Temporary Total Disability is the term for when an injured worker is completely unable to work. In my experience as an attorney handling these cases, it is not routine for doctors to put an injured worker in an off work/unable to work status – unless it is abundantly clear the person cannot work—as in they had to have emergency surgery, or some other severe situation. In my experience, even in what I would personally classify as “severe” situations, the injured worker is most often place in a “light duty status” or temporary partial disability, and given light duty restrictions, even if the light duty restrictions are incredibly severe, such as “no use of the right/left hand”, “no lifting greater than 5 pounds”, or “desk work only” [this is particularly interesting when the person works a heavy duty position].

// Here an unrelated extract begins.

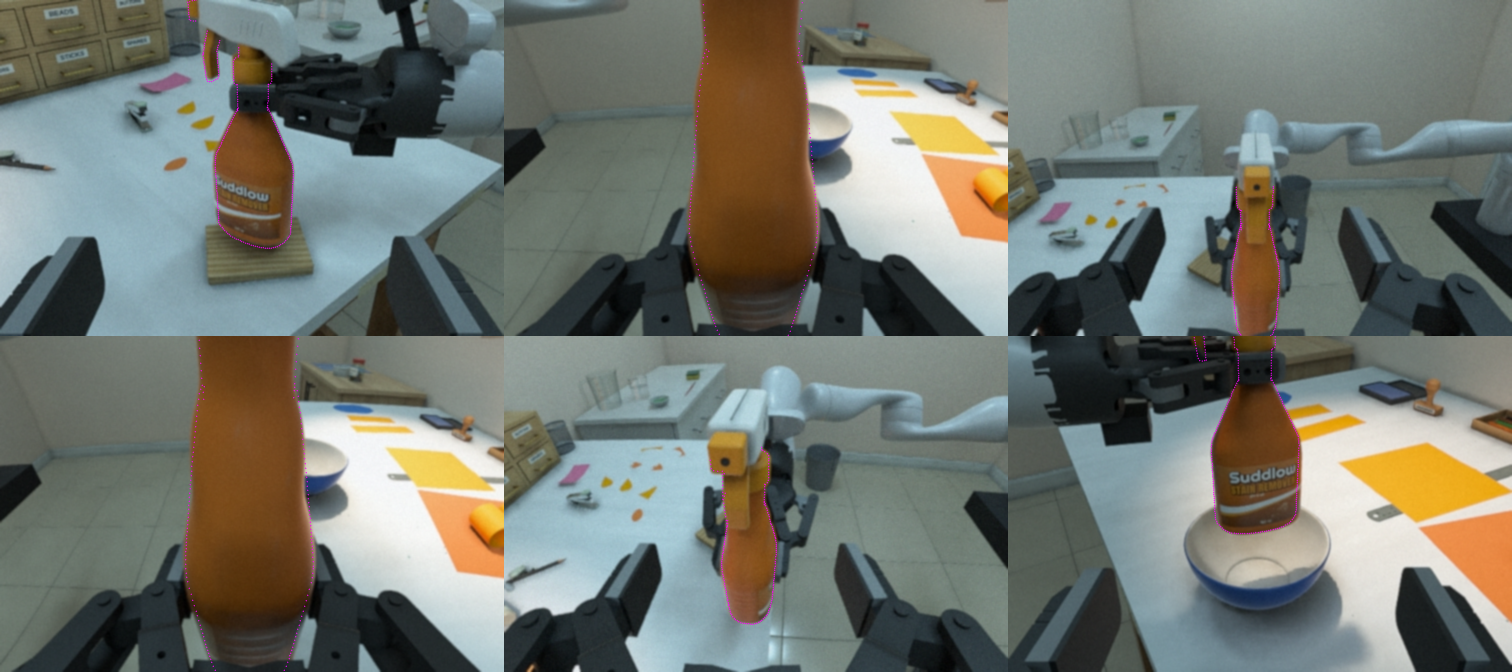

As it’s phrased on the DWC25 form (a form the authorized physician is supposed to complete at every office visit for a workers’ compensation injury), Temporary Total Disability is phrased “The injured workers’ functional limitations and restrictions, identified in detail below, are of such severity that he/she cannot perform activities, even at a sedentary level (e.g. hospitalization, cognitive impairment, infection, contagion). In my experience, this language is so restrictive, urgent care or treating physicians almost always defer to “light duty”.
According to F.S. 440.15(2), TTD benefits are payable at a rate of 66 and 2/3 of the injured worker’s average weekly wage. There is a type of “enhanced” TTD benefits, payable at a rate of 80% of the injured worker’s average weekly wage, but per the statute, that is only available when the employee has “lost an arm, leg, hand, or foot, has been rendered a paraplegic, paraparetic, quadriplegic, or quadriparetic, or has lost the sight of both eyes.”
In the case of Hillsborough County School Board v. John Kubik (Decided by First DCA in 2017), Mr. Kubik’s treating doctor placed him in a Temporary Total Disability Capacity and informed him not to work. Based on a later Expert Medical Advisor opinion, the judge denied the payment of Temporary Total Disability benefits. The First District Court of Appeal held that was error, based on the argument that the JCC should instead have relied on case law holding that an injured worker can rely on an authorized treating provider’s instruction to refrain from working, “even assuming retrospective testimony that claimant could have worked during this period.” Charles v. Suwannee Swifty, 622 So. 2d 114, 115 (Fla. 1st DCA 1993).